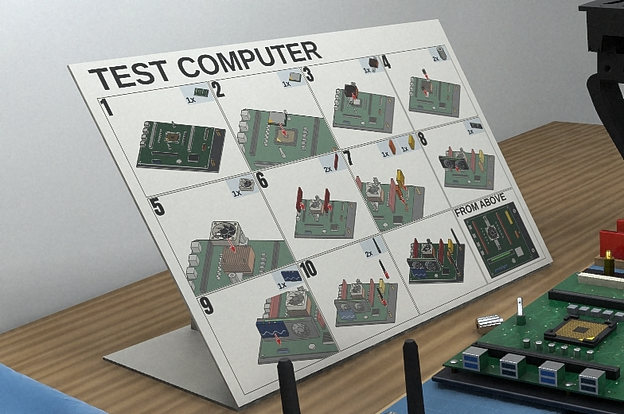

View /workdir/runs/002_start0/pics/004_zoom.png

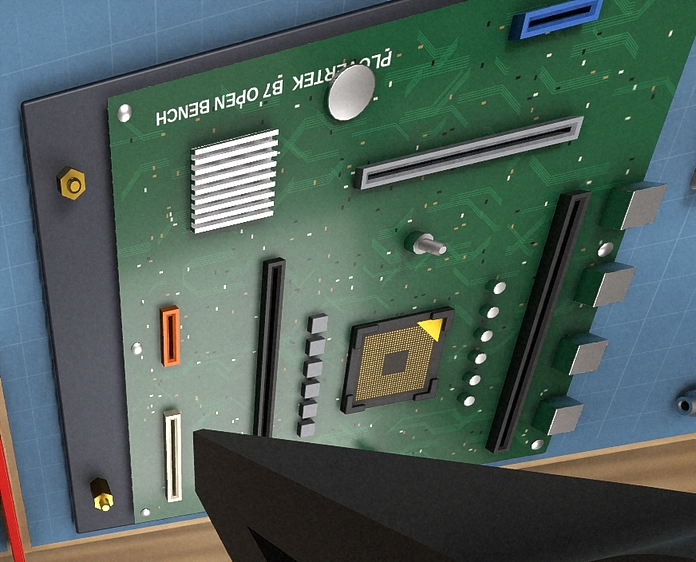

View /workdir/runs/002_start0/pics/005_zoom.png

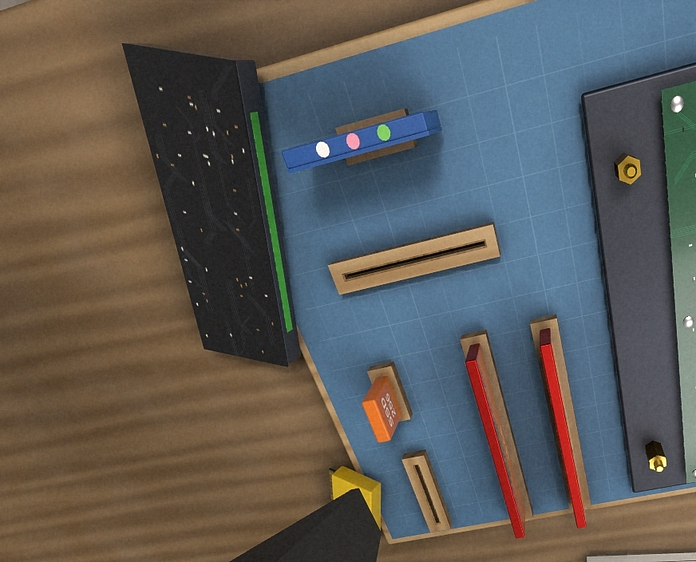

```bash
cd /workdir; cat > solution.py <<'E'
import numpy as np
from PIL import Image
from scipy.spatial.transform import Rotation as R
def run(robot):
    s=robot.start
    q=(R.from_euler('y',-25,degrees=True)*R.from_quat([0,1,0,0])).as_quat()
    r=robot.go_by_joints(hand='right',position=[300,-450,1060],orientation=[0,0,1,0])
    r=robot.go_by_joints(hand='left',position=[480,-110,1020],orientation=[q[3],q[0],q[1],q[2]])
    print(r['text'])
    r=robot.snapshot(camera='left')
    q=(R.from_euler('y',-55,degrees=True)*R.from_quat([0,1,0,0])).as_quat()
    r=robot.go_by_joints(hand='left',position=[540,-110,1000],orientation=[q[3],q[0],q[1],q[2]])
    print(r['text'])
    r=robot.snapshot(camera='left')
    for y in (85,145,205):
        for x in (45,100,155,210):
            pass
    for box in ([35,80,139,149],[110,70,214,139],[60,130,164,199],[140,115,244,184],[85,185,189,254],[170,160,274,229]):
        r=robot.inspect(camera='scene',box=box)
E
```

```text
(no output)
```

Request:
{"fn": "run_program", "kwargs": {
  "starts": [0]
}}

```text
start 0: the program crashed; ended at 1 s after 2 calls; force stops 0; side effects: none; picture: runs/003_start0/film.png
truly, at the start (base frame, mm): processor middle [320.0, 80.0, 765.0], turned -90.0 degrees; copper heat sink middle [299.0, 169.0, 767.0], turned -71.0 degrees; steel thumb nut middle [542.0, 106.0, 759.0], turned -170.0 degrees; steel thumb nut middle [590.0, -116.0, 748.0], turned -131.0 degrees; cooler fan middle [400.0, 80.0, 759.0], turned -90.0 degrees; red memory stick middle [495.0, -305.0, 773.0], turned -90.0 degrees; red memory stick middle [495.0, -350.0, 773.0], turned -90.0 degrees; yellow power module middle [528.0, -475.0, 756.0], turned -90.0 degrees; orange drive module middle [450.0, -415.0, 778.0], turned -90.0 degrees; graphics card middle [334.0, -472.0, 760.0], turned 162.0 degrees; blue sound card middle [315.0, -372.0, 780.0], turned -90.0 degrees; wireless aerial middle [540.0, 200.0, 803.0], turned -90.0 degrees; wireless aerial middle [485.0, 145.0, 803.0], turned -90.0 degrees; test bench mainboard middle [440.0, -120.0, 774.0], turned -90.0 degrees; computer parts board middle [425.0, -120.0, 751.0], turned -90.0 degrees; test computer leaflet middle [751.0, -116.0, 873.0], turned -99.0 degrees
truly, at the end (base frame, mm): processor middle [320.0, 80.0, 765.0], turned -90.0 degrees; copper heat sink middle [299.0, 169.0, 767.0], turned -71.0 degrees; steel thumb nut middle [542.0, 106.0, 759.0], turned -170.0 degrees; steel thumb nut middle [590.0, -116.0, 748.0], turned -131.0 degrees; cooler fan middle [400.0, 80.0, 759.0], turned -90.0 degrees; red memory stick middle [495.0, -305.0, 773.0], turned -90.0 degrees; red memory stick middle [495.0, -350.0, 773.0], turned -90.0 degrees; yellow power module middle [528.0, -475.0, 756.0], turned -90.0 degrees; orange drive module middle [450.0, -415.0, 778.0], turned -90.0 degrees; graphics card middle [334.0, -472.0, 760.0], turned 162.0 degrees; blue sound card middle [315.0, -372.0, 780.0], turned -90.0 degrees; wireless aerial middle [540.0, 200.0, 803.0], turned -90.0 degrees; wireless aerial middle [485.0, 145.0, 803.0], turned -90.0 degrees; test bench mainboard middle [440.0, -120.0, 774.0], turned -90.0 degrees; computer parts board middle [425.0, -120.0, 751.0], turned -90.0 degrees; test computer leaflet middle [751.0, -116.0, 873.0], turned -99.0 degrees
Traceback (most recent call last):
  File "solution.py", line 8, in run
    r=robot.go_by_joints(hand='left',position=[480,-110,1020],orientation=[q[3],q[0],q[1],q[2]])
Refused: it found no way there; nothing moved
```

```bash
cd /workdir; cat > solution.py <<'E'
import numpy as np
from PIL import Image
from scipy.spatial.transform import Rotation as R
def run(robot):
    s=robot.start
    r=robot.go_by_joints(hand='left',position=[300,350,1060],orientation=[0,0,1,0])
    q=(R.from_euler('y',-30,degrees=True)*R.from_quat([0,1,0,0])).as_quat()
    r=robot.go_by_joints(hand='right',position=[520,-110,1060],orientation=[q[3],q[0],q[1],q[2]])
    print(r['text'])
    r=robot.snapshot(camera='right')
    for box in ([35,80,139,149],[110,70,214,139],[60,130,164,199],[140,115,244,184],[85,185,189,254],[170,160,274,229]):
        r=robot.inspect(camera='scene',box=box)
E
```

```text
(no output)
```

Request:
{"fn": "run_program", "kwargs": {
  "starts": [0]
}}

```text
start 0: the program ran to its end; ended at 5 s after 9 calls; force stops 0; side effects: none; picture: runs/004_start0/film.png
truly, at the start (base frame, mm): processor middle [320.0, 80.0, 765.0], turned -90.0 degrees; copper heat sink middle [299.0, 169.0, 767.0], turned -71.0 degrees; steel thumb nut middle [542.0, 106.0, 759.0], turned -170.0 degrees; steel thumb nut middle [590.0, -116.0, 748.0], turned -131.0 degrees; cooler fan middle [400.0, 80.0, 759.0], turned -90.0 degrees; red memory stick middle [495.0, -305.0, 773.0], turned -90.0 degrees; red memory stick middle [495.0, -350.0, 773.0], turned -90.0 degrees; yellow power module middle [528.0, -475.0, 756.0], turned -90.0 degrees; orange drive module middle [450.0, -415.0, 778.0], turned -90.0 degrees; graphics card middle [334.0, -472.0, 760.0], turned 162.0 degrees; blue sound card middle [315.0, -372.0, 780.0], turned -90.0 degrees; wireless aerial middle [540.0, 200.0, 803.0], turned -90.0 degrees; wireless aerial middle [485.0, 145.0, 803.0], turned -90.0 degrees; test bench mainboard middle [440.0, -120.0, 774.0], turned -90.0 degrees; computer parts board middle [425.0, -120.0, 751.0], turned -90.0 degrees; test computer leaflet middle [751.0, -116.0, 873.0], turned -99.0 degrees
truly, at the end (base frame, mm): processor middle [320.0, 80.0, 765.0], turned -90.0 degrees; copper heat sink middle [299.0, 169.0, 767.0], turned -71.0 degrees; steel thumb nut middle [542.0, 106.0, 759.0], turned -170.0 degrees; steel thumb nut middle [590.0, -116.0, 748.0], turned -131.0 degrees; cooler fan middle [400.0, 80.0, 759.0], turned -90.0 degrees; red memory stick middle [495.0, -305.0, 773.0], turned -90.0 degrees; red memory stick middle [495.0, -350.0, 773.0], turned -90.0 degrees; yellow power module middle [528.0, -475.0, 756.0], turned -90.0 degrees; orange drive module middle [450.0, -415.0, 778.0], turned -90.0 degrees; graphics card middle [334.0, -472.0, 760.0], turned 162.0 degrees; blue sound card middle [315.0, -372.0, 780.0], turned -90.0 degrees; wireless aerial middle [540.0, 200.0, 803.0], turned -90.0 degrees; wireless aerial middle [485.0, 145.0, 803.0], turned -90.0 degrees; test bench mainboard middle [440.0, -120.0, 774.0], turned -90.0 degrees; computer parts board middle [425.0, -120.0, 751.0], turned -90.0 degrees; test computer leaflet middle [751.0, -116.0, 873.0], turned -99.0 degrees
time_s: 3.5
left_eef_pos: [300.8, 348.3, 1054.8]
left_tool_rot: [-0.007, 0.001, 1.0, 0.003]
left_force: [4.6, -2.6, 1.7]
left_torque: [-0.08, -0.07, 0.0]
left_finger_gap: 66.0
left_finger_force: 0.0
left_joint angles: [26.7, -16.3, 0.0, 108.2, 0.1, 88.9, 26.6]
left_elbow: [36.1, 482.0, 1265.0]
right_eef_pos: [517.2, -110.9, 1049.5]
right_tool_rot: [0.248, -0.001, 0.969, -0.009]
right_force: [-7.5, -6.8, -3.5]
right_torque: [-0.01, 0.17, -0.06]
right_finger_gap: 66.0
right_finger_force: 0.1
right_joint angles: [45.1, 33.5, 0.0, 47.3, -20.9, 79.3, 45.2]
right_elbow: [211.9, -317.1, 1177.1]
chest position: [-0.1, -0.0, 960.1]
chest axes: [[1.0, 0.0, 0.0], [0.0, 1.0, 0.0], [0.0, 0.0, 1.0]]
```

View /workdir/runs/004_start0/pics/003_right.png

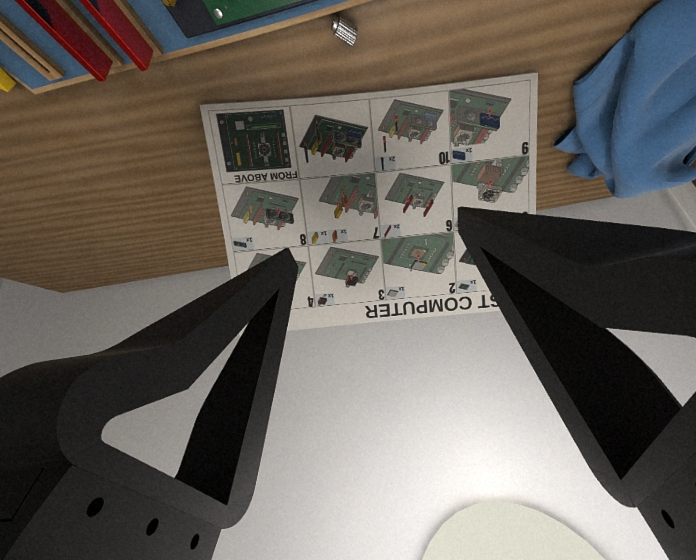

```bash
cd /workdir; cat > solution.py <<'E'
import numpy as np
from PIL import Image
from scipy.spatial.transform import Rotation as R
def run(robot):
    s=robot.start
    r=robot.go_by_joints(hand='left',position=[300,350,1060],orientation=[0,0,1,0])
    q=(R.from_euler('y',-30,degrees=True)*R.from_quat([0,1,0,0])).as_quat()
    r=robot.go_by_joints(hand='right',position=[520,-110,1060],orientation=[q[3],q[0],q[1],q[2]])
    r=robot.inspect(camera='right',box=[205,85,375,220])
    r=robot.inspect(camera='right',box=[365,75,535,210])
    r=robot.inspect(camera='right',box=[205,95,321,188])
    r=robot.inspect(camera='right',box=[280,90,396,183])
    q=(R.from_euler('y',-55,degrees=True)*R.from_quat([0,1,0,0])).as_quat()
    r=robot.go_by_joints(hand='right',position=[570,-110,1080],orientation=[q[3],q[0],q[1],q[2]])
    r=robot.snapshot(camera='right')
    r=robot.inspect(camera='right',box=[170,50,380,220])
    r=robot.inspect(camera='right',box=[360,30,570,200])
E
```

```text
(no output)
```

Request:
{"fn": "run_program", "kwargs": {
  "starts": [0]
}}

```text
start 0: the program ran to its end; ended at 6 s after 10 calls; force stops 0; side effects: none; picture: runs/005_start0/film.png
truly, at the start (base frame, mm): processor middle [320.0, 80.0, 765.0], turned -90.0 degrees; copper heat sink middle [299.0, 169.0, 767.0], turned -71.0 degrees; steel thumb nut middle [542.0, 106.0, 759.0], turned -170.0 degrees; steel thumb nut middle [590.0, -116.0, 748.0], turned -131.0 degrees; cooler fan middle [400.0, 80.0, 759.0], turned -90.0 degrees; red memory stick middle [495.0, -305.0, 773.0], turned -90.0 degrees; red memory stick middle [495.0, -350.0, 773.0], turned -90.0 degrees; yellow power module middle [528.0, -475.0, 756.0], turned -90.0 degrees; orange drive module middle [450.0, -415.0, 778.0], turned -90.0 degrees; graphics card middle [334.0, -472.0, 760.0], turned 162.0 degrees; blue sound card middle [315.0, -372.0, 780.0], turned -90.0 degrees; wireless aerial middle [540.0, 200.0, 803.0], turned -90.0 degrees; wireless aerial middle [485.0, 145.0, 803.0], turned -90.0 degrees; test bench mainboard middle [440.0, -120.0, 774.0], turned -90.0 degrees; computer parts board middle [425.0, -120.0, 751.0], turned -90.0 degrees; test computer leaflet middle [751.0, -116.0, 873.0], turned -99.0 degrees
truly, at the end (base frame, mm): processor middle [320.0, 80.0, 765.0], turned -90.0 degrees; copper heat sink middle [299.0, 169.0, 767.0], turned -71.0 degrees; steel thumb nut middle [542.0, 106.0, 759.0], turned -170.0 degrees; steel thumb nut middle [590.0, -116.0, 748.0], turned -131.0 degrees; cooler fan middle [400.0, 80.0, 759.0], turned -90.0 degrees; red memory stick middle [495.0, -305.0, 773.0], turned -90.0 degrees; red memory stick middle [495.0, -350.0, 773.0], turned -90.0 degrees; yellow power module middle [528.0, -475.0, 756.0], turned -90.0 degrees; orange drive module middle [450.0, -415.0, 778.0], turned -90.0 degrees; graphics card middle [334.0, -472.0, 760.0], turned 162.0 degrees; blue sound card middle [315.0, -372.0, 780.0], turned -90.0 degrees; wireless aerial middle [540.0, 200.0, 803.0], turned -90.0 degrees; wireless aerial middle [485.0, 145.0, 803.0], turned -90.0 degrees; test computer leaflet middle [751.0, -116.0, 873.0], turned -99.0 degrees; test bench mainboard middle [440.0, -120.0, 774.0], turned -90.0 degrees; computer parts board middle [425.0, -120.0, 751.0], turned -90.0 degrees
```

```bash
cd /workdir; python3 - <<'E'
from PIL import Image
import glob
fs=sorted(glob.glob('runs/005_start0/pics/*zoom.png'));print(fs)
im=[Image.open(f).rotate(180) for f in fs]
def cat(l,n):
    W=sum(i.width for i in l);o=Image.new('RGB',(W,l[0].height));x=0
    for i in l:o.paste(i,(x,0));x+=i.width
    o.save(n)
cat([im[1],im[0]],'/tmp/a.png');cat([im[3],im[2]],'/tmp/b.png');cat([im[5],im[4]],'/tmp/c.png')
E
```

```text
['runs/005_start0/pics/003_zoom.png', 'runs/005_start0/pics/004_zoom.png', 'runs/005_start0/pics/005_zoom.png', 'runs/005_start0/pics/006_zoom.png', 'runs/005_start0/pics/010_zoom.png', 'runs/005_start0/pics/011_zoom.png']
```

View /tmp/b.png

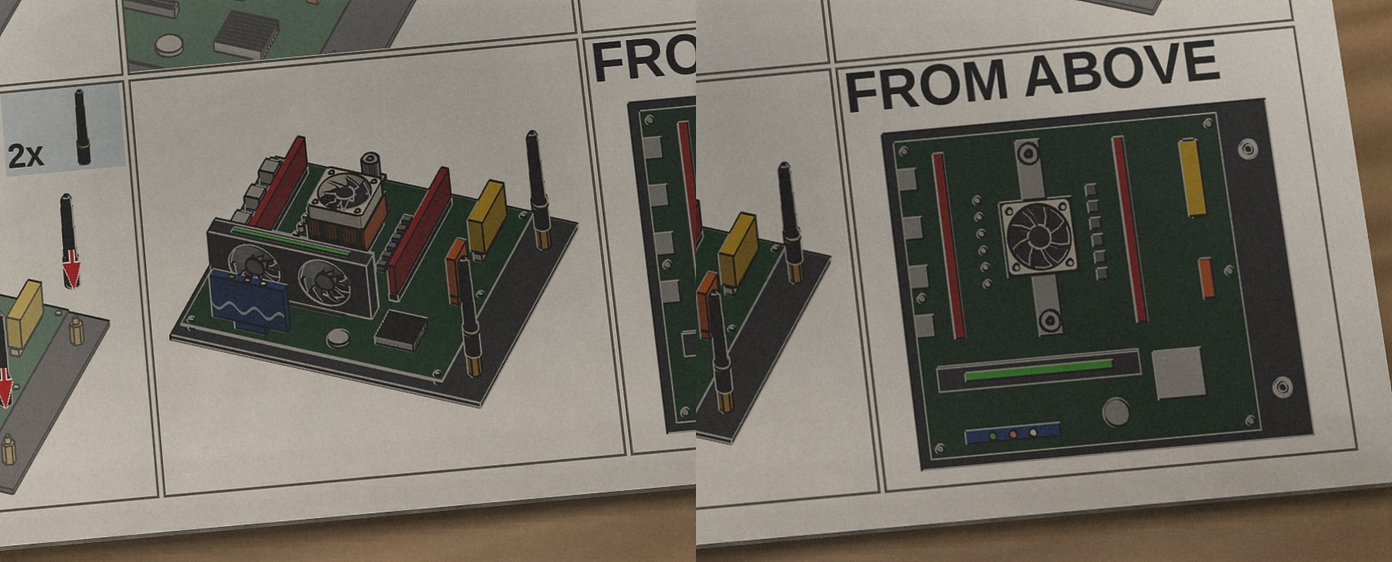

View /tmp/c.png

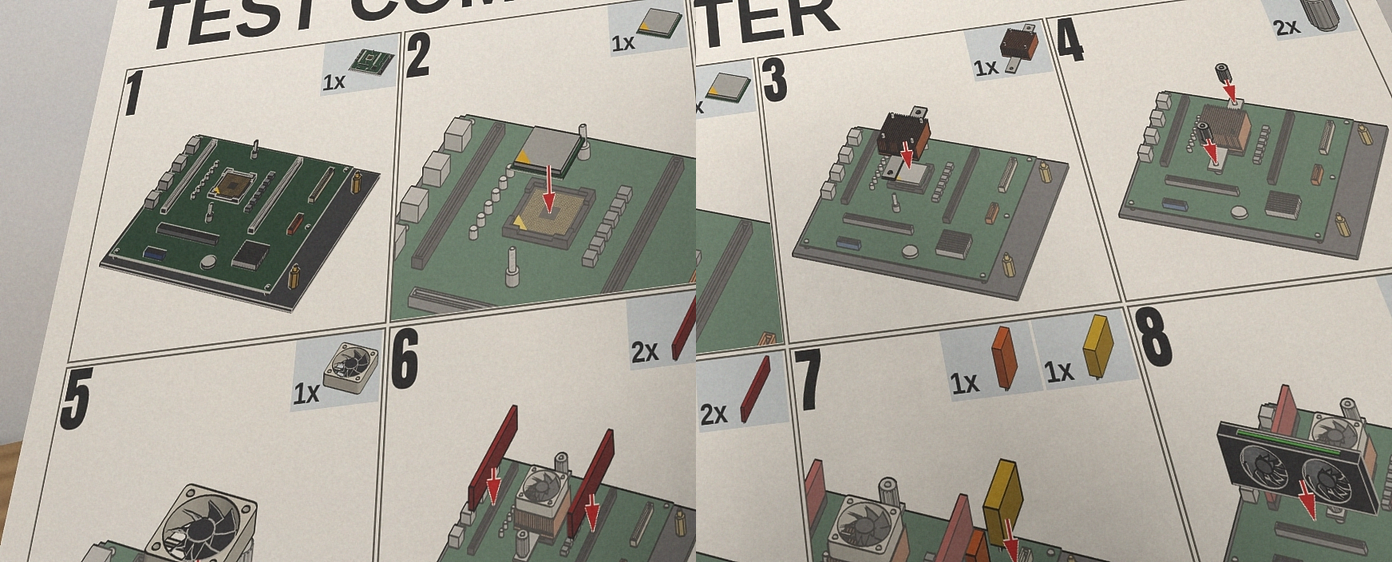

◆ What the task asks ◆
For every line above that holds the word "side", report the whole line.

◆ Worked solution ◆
start 0: the program crashed; ended at 1 s after 2 calls; force stops 0; side effects: none; picture: runs/003_start0/film.png
start 0: the program ran to its end; ended at 5 s after 9 calls; force stops 0; side effects: none; picture: runs/004_start0/film.png
start 0: the program ran to its end; ended at 6 s after 10 calls; force stops 0; side effects: none; picture: runs/005_start0/film.png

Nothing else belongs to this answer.